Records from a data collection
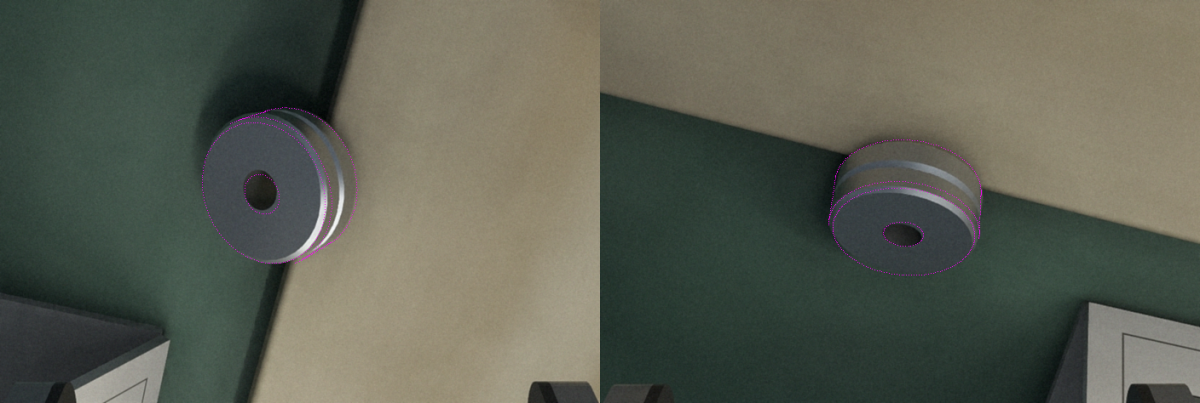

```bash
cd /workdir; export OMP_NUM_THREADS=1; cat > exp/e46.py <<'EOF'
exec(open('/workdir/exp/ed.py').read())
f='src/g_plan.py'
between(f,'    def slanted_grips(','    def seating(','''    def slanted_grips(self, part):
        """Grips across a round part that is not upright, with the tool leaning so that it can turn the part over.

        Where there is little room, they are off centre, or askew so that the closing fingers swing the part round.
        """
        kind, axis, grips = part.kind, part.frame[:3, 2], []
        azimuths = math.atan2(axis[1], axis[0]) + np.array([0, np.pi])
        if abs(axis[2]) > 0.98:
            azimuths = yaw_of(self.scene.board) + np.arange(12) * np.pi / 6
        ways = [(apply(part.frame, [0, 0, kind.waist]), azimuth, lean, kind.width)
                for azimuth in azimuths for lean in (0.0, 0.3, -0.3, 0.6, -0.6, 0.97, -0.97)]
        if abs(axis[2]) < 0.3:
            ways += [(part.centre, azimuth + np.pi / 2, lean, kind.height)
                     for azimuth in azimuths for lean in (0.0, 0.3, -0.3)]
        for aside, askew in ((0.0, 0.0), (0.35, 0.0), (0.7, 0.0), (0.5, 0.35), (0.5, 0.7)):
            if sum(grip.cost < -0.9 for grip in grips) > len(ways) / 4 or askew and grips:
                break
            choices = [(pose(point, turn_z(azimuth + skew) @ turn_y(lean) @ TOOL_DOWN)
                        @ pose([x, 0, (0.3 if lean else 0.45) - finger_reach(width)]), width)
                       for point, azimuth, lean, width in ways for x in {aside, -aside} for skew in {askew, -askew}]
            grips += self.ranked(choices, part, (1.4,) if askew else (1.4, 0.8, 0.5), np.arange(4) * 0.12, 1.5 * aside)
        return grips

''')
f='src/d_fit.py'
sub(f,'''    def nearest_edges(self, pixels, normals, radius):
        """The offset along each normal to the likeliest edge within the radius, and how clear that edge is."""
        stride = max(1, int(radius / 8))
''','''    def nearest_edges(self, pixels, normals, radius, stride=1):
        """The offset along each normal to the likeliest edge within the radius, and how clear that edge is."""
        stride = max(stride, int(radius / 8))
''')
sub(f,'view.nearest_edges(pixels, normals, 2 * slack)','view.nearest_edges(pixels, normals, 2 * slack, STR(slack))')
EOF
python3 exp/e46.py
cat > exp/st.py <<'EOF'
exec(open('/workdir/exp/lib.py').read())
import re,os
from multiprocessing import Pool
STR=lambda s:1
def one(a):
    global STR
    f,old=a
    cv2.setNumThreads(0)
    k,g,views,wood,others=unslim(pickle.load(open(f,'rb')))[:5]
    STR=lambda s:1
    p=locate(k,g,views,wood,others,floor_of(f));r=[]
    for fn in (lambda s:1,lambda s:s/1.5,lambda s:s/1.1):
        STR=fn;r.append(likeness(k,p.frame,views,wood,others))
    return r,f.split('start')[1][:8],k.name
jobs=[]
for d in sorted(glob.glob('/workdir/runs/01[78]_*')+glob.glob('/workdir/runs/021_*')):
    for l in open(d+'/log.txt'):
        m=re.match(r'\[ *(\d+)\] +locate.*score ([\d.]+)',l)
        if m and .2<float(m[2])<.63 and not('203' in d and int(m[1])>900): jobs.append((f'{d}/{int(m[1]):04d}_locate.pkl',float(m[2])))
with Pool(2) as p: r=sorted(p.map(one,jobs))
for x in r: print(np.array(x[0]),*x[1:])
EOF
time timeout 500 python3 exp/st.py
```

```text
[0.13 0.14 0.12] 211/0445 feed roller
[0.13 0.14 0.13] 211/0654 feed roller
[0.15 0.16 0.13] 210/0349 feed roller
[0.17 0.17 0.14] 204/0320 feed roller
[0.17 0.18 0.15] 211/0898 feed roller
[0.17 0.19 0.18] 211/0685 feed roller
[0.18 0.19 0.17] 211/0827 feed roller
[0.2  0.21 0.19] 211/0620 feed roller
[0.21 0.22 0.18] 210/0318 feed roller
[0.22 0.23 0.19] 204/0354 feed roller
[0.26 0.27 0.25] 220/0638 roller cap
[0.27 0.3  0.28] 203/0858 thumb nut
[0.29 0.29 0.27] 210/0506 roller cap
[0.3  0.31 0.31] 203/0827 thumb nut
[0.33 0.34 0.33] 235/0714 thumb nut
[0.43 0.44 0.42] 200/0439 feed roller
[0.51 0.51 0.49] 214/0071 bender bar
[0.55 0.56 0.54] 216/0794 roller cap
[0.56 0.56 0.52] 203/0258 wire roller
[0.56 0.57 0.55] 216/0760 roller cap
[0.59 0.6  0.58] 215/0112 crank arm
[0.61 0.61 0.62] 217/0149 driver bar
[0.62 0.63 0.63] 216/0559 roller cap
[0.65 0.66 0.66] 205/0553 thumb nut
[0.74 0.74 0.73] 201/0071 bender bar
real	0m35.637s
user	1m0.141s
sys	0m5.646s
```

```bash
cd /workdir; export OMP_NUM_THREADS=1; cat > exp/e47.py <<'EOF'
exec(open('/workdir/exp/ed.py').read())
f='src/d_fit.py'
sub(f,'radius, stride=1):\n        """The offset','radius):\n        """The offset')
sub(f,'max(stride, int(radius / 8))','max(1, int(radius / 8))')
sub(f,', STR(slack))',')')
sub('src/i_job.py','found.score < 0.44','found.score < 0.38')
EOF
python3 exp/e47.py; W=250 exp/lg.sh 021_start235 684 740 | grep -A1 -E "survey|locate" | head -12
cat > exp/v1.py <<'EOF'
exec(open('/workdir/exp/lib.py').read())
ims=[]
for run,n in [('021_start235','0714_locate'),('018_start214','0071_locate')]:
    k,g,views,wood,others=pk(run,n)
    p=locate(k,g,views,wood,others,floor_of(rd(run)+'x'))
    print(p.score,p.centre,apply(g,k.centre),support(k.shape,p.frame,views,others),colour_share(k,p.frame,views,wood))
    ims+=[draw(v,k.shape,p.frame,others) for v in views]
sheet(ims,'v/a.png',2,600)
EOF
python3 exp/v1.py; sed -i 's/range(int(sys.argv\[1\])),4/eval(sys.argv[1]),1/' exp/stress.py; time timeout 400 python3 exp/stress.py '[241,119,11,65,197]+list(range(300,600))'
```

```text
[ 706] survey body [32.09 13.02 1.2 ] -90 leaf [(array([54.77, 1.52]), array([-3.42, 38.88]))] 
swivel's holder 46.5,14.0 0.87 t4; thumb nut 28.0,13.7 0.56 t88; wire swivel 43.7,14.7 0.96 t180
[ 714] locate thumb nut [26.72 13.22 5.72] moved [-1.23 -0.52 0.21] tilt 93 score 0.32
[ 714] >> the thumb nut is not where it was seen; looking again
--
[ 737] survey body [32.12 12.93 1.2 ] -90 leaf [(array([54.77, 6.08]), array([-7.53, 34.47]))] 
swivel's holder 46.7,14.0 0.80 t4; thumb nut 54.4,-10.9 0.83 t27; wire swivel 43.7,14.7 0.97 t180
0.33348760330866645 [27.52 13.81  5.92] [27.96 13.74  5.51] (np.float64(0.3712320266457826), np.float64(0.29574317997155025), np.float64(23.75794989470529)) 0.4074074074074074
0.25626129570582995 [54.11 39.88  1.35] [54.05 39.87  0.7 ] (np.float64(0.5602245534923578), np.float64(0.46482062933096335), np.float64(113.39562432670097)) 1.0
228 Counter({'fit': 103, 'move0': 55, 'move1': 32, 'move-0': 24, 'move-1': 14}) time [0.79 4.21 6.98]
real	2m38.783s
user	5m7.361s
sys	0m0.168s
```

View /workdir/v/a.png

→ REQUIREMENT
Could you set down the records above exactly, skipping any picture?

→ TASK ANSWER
```bash
cd /workdir; export OMP_NUM_THREADS=1; cat > exp/e46.py <<'EOF'
exec(open('/workdir/exp/ed.py').read())
f='src/g_plan.py'
between(f,'    def slanted_grips(','    def seating(','''    def slanted_grips(self, part):
        """Grips across a round part that is not upright, with the tool leaning so that it can turn the part over.

        Where there is little room, they are off centre, or askew so that the closing fingers swing the part round.
        """
        kind, axis, grips = part.kind, part.frame[:3, 2], []
        azimuths = math.atan2(axis[1], axis[0]) + np.array([0, np.pi])
        if abs(axis[2]) > 0.98:
            azimuths = yaw_of(self.scene.board) + np.arange(12) * np.pi / 6
        ways = [(apply(part.frame, [0, 0, kind.waist]), azimuth, lean, kind.width)
                for azimuth in azimuths for lean in (0.0, 0.3, -0.3, 0.6, -0.6, 0.97, -0.97)]
        if abs(axis[2]) < 0.3:
            ways += [(part.centre, azimuth + np.pi / 2, lean, kind.height)
                     for azimuth in azimuths for lean in (0.0, 0.3, -0.3)]
        for aside, askew in ((0.0, 0.0), (0.35, 0.0), (0.7, 0.0), (0.5, 0.35), (0.5, 0.7)):
            if sum(grip.cost < -0.9 for grip in grips) > len(ways) / 4 or askew and grips:
                break
            choices = [(pose(point, turn_z(azimuth + skew) @ turn_y(lean) @ TOOL_DOWN)
                        @ pose([x, 0, (0.3 if lean else 0.45) - finger_reach(width)]), width)
                       for point, azimuth, lean, width in ways for x in {aside, -aside} for skew in {askew, -askew}]
            grips += self.ranked(choices, part, (1.4,) if askew else (1.4, 0.8, 0.5), np.arange(4) * 0.12, 1.5 * aside)
        return grips

''')
f='src/d_fit.py'
sub(f,'''    def nearest_edges(self, pixels, normals, radius):
        """The offset along each normal to the likeliest edge within the radius, and how clear that edge is."""
        stride = max(1, int(radius / 8))
''','''    def nearest_edges(self, pixels, normals, radius, stride=1):
        """The offset along each normal to the likeliest edge within the radius, and how clear that edge is."""
        stride = max(stride, int(radius / 8))
''')
sub(f,'view.nearest_edges(pixels, normals, 2 * slack)','view.nearest_edges(pixels, normals, 2 * slack, STR(slack))')
EOF
python3 exp/e46.py
cat > exp/st.py <<'EOF'
exec(open('/workdir/exp/lib.py').read())
import re,os
from multiprocessing import Pool
STR=lambda s:1
def one(a):
    global STR
    f,old=a
    cv2.setNumThreads(0)
    k,g,views,wood,others=unslim(pickle.load(open(f,'rb')))[:5]
    STR=lambda s:1
    p=locate(k,g,views,wood,others,floor_of(f));r=[]
    for fn in (lambda s:1,lambda s:s/1.5,lambda s:s/1.1):
        STR=fn;r.append(likeness(k,p.frame,views,wood,others))
    return r,f.split('start')[1][:8],k.name
jobs=[]
for d in sorted(glob.glob('/workdir/runs/01[78]_*')+glob.glob('/workdir/runs/021_*')):
    for l in open(d+'/log.txt'):
        m=re.match(r'\[ *(\d+)\] +locate.*score ([\d.]+)',l)
        if m and .2<float(m[2])<.63 and not('203' in d and int(m[1])>900): jobs.append((f'{d}/{int(m[1]):04d}_locate.pkl',float(m[2])))
with Pool(2) as p: r=sorted(p.map(one,jobs))
for x in r: print(np.array(x[0]),*x[1:])
EOF
time timeout 500 python3 exp/st.py
```

```text
[0.13 0.14 0.12] 211/0445 feed roller
[0.13 0.14 0.13] 211/0654 feed roller
[0.15 0.16 0.13] 210/0349 feed roller
[0.17 0.17 0.14] 204/0320 feed roller
[0.17 0.18 0.15] 211/0898 feed roller
[0.17 0.19 0.18] 211/0685 feed roller
[0.18 0.19 0.17] 211/0827 feed roller
[0.2  0.21 0.19] 211/0620 feed roller
[0.21 0.22 0.18] 210/0318 feed roller
[0.22 0.23 0.19] 204/0354 feed roller
[0.26 0.27 0.25] 220/0638 roller cap
[0.27 0.3  0.28] 203/0858 thumb nut
[0.29 0.29 0.27] 210/0506 roller cap
[0.3  0.31 0.31] 203/0827 thumb nut
[0.33 0.34 0.33] 235/0714 thumb nut
[0.43 0.44 0.42] 200/0439 feed roller
[0.51 0.51 0.49] 214/0071 bender bar
[0.55 0.56 0.54] 216/0794 roller cap
[0.56 0.56 0.52] 203/0258 wire roller
[0.56 0.57 0.55] 216/0760 roller cap
[0.59 0.6  0.58] 215/0112 crank arm
[0.61 0.61 0.62] 217/0149 driver bar
[0.62 0.63 0.63] 216/0559 roller cap
[0.65 0.66 0.66] 205/0553 thumb nut
[0.74 0.74 0.73] 201/0071 bender bar
real	0m35.637s
user	1m0.141s
sys	0m5.646s
```

```bash
cd /workdir; export OMP_NUM_THREADS=1; cat > exp/e47.py <<'EOF'
exec(open('/workdir/exp/ed.py').read())
f='src/d_fit.py'
sub(f,'radius, stride=1):\n        """The offset','radius):\n        """The offset')
sub(f,'max(stride, int(radius / 8))','max(1, int(radius / 8))')
sub(f,', STR(slack))',')')
sub('src/i_job.py','found.score < 0.44','found.score < 0.38')
EOF
python3 exp/e47.py; W=250 exp/lg.sh 021_start235 684 740 | grep -A1 -E "survey|locate" | head -12
cat > exp/v1.py <<'EOF'
exec(open('/workdir/exp/lib.py').read())
ims=[]
for run,n in [('021_start235','0714_locate'),('018_start214','0071_locate')]:
    k,g,views,wood,others=pk(run,n)
    p=locate(k,g,views,wood,others,floor_of(rd(run)+'x'))
    print(p.score,p.centre,apply(g,k.centre),support(k.shape,p.frame,views,others),colour_share(k,p.frame,views,wood))
    ims+=[draw(v,k.shape,p.frame,others) for v in views]
sheet(ims,'v/a.png',2,600)
EOF
python3 exp/v1.py; sed -i 's/range(int(sys.argv\[1\])),4/eval(sys.argv[1]),1/' exp/stress.py; time timeout 400 python3 exp/stress.py '[241,119,11,65,197]+list(range(300,600))'
```

```text
[ 706] survey body [32.09 13.02 1.2 ] -90 leaf [(array([54.77, 1.52]), array([-3.42, 38.88]))] 
swivel's holder 46.5,14.0 0.87 t4; thumb nut 28.0,13.7 0.56 t88; wire swivel 43.7,14.7 0.96 t180
[ 714] locate thumb nut [26.72 13.22 5.72] moved [-1.23 -0.52 0.21] tilt 93 score 0.32
[ 714] >> the thumb nut is not where it was seen; looking again
--
[ 737] survey body [32.12 12.93 1.2 ] -90 leaf [(array([54.77, 6.08]), array([-7.53, 34.47]))] 
swivel's holder 46.7,14.0 0.80 t4; thumb nut 54.4,-10.9 0.83 t27; wire swivel 43.7,14.7 0.97 t180
0.33348760330866645 [27.52 13.81  5.92] [27.96 13.74  5.51] (np.float64(0.3712320266457826), np.float64(0.29574317997155025), np.float64(23.75794989470529)) 0.4074074074074074
0.25626129570582995 [54.11 39.88  1.35] [54.05 39.87  0.7 ] (np.float64(0.5602245534923578), np.float64(0.46482062933096335), np.float64(113.39562432670097)) 1.0
228 Counter({'fit': 103, 'move0': 55, 'move1': 32, 'move-0': 24, 'move-1': 14}) time [0.79 4.21 6.98]
real	2m38.783s
user	5m7.361s
sys	0m0.168s
```

View /workdir/v/a.png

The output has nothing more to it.